A pipeline for enabling path-specific causal fairness in observational health data
Aparajita Kashyap, Sara Matijevic, Noémie Elhadad, Steven A. Kushner, Shalmali Joshi
TL;DR
This work tackles bias in healthcare ML by adopting path-specific causal fairness within a structural fairness model (SFM) that segregates sensitive, mediator, confounder, and outcome variables.
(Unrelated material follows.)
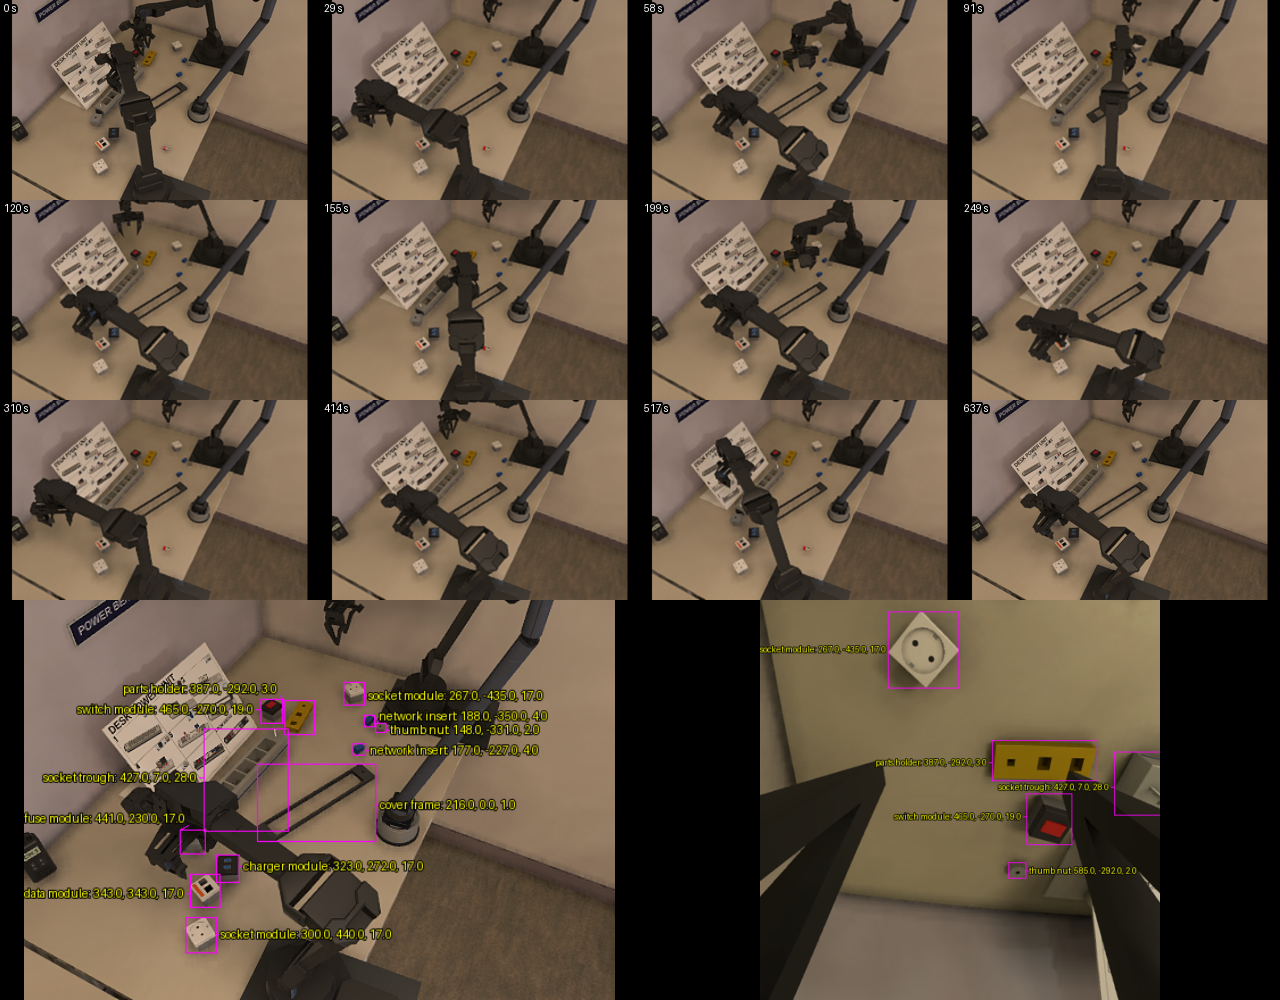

It introduces a general, model-agnostic pipeline to map observational health data to $X$, $Y$, $W$, $Z$, and to robustly estimate path-specific effects such as the natural direct effect ($NDE$), natural indirect effect ($NIE$), and spurious effect ($SE$); the pipeline then trains a baseline model and applies targeted fairness interventions (causal regularization, resampling, and feature selection) to mitigate disparities across four clinical tasks (AMI, SLE, T2DM, SCZ). The experiments show task-dependent tradeoffs between fairness and predictive performance, with outcomes varying by which causal path is prioritized and which intervention is used; naive feature selection sometimes matches or outperforms sophisticated causal methods in reducing path-specific bias. The work emphasizes context-specific prioritization over a universal fairness solution and demonstrates the approach’s generalizability to healthcare and potentially beyond. Overall, the pipeline provides a principled framework to diagnose, enforce, and evaluate path-specific fairness in observational health data, aligning model behavior with known health disparities while preserving clinical utility.
Abstract
When training machine learning (ML) models for potential deployment in a healthcare setting, it is essential to ensure that they do not replicate or exacerbate existing healthcare biases. Although many definitions of fairness exist, we focus on path-specific causal fairness, which allows us to better consider the social and medical contexts in which biases occur (e.g., direct discrimination by a clinician or model versus bias due to differential access to the healthcare system) and to characterize how these biases may appear in learned models. In this work, we map the structural fairness model to the observational healthcare setting and create a generalizable pipeline for training causally fair models. The pipeline explicitly considers specific healthcare context and disparities to define a target "fair" model. Our work fills two major gaps: first, we expand on characterizations of the "fairness-accuracy" tradeoff by detangling direct and indirect sources of bias and jointly presenting these fairness considerations alongside considerations of accuracy in the context of broadly known biases. Second, we demonstrate how a foundation model trained without fairness constraints on observational health data can be leveraged to generate causally fair downstream predictions in tasks with known social and medical disparities. This work presents a model-agnostic pipeline for training causally fair machine learning models that address both direct and indirect forms of healthcare bias.